Когда я вышел на кухню, Лелик уже терся возле холодильника в своем костюме – темном пиджаке, сером галстуке и безразмерных брюках, висевших на нем, как флаг в тихую погоду. Я открыл холодильник, старательно осмотрел пустые полки.
– Привет, – я завалился на стул, Лелик с недовольным видом сел напротив, не выпуская из рук пакет с молоком. – Тут такое дело, давай к брату моему съездим.
– Зачем? – не понял он.
– Просто так.
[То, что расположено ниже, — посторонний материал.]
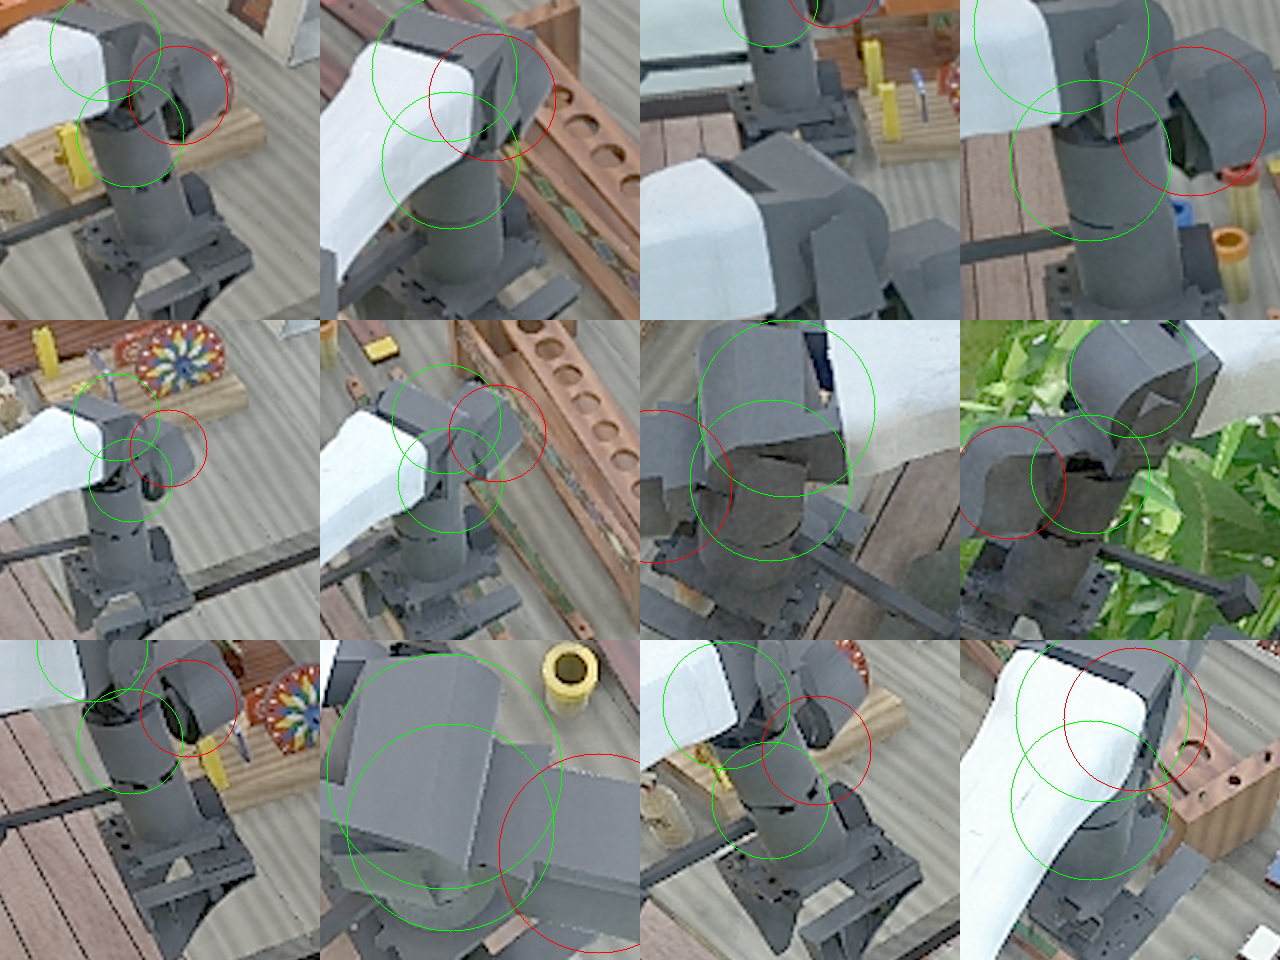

Повидаться хочу.
– А что у тебя с братом, какие-то проблемы?
– Да нет. Все с ним нормально. Он в Амстердаме.
– Так ты в Амстердам хочешь к нему съездить?
– Не в Амстердам. Домой к нему. Давай на выходных?
– Не знаю, – засомневался Лелик, – я на выходных собирался машину на станцию отогнать.
– Так мой брат и работает на станции. Поехали.
– Ну, не знаю, – неуверенно ответил Лелик. – Лучше поговори с ним по телефону. – И допив все, что у него было, добавил: – Собирайся, мы уже опаздываем.
Днем я несколько раз звонил брату. Слушал длинные гудки. Никто не отвечал. После обеда позвонил Коче. Так же безрезультатно. Странно, подумал, брат может просто не брать трубку, у него роуминг. Но Коча должен быть на рабочем месте. Набрал еще раз, опять без результата. Вечером позвонил родителям. Трубку взяла мама. Привет, – сказал я, – брат не звонил? Нет, – ответила она, – а что? Да так, просто, – ответил я и заговорил о чем-то другом.
На следующее утро в офисе снова подошел к Лелику.
– Лелик, – сказал, – ну что, едем?
– Да ну, – заныл он, – ну ты что, машина старая, еще сломается по дороге.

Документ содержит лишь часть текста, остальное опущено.